What You Need to Know About Paving in Cold Weather

Doug Enright 

If you’re driving down the road and hit a pothole, you’ll usually curse and pray that no damage has come to your car. Year after year, you might get frustrated as your city ignores potholes and cracks that could potentially be dangerous to drive on and cause damage to your vehicle. You may wonder why the city never does anything about them and how long can this keep going on before citizens take up arms and protect the city’s lacking empathy.

Here's What to Know About Paving in Cold Weather

However, in many places across the US, asphalt repairs and paving projects can’t take place during the winter. Why? Because it’s cold. Some forms of asphalt, many that have to do with the creation and upkeep of roads, can’t be mixed, set or sealed during winter because of the cold and snow. Certain types of asphalt, most notably the hot mix asphalt, can’t be set in winter because of the temperatures needed to set it properly.

If you live in an area that sees cold or snow, this is why winter can be one of the most frustrating times to drive locally. You’ll see parking lots, streets and driveways in dire need of replacement and repair. They get worse during the winter, especially as people have to drive over them to get to and fro. It may be frustrating, but there’s really nothing the city can do until the spring. That’s why when the weather warms up and the cold is behind a place, you’ll see asphalt companies just about everywhere.

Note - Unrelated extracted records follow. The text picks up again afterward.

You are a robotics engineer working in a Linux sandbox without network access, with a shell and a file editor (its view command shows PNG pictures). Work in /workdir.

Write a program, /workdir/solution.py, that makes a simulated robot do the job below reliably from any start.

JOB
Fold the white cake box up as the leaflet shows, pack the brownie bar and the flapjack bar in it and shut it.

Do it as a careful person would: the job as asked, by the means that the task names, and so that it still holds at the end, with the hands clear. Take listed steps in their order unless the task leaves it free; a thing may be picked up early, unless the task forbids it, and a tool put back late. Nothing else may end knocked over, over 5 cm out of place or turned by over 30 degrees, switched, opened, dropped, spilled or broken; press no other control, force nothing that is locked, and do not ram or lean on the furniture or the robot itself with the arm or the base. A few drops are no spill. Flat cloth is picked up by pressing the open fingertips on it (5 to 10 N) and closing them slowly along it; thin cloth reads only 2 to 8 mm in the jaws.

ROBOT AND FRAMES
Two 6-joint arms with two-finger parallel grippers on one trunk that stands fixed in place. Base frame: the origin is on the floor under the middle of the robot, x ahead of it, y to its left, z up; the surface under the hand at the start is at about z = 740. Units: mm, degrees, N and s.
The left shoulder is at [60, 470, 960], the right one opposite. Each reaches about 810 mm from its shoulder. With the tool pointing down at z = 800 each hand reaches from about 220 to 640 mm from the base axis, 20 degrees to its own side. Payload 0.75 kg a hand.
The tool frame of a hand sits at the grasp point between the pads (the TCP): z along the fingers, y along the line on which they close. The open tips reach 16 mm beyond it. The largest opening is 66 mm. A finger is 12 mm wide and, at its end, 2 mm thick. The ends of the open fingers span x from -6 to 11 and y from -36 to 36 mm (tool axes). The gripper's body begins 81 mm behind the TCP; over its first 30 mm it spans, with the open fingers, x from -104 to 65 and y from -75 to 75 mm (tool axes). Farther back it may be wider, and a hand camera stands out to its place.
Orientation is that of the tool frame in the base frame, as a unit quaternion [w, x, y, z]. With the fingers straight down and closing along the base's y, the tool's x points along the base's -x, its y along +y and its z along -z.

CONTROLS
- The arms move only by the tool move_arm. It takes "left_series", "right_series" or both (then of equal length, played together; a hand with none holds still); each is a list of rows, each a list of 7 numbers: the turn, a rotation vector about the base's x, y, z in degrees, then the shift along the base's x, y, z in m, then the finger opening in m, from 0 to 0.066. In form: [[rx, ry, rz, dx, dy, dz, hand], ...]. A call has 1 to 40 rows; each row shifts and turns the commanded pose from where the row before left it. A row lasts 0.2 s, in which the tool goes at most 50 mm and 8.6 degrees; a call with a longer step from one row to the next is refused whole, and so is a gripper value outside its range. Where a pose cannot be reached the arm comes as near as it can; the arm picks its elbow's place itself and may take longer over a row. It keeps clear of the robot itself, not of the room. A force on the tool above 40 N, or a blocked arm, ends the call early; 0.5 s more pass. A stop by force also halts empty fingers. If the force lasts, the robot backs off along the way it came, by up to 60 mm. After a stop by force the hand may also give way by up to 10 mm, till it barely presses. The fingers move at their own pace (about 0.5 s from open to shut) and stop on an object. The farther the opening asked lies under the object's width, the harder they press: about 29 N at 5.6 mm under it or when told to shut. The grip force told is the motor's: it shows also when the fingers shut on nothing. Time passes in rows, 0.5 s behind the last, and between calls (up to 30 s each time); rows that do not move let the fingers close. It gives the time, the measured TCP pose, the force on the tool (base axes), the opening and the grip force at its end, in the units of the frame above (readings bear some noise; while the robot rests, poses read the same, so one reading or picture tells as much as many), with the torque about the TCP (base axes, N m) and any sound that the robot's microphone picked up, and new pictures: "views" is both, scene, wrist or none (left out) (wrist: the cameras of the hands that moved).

If you live in an area that’s prone to cold, snow and bad weather during winter, do what you can to avoid areas you know are damaged. This will save you time and frustration having to put your vehicle in the shop. Potholes can be especially damaging to cars, even causing accidents. If you can avoid them, do so at all costs. If you can’t, do your best to avoid them by turning to the side or switching lanes. Until the spring is here, the best you can do is avoid potholes and cracks in the asphalt roads you drive on every day.